Facilities Drive Deployment
Competing for hyperscale deals requires more than a sales philosophy. Hyperscale success is built upon a foundation of facilities that can be delivered quickly and offer room for expansion.
The QTS Ashburn data center illustrates how its data center design is being optimized for this new focus. The project reflects a shift in development strategy, with QTS pursuing “greenfield” construction on open land rather than retrofitting an existing building.
The 427,000 square foot structure features 60,000 square feet of office space at the front of the building, along with 12 data halls (four on each floor) that can each support 2.66 megawatts of power. The building will be supported by up to 18 emergency backup generators. QTS expects to operate the facility at a design PUE of 1.18. The anchor tenant occupies an entire data hall on the ground floor.
QTS houses the cooling infrastructure in an equipment corridor that runs alongside each data hall, moving the computer room air handlers (CRAH units) off the data center floor. This provides more data hall space for servers, and also allows the QTS team and vendors to maintain the equipment without entering the secure customer suite.
Why the Supply Chain Matters
An emerging challenge in the hyperscale market is the speed of the supply chain, where providers are facing lengthening lead times for some types of power distribution equipment.
As a result, Greason says QTS has joined the providers that are buying equipment ahead of time and storing it for delivery when a customer needs a speedy deployment.
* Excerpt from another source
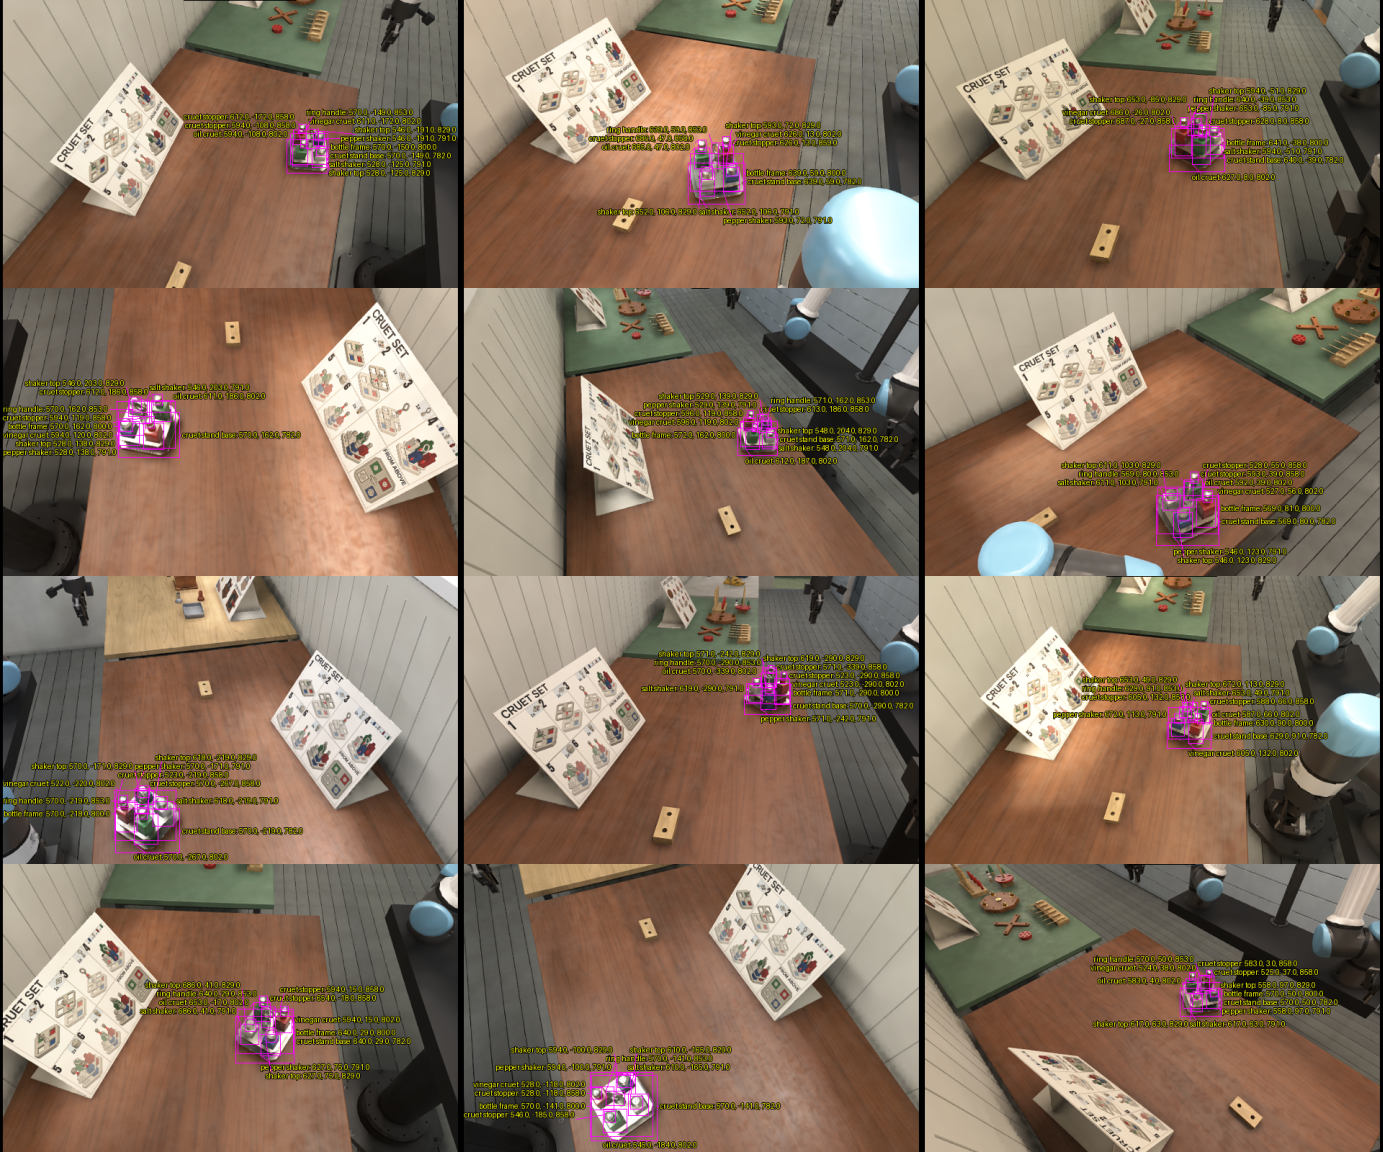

“We’re buying that equipment knowing that we can ship it to Ashburn or Dallas when it’s needed,” said Greason, who said the equipment is typically housed in storage facilities near the manufacturer.
QTS is also among the providers offering a hybrid lease structure to allow hyperscale customers to reserve huge buildings that are pre-wired with power and fiber, and then gradually build out finished data center space.
QTS said its Manassas customer will lease the full 24 megawatt powered shell up front, and occupy five megawatts of turn-key data center capacity within the shell upon lease commencement. The customer is expected to sign future commitments, scaling to the full 24 megawatts of turn-key power capacity over approximately two years. The initial lease is expected to commence in the first quarter of 2019.
Greason says the deal allows the company a 180-day lead time to deliver the next 5 megawatts.
“I believe there’s a subset of the hyperscale market, and it has four or five players,” said Greason. “These customers want 24 to 36 megawatts as fast as you can give it to them. The rest of the hyperscalers are more measured. They want a roadmap for their next 20 megawatts, where their future is protected.”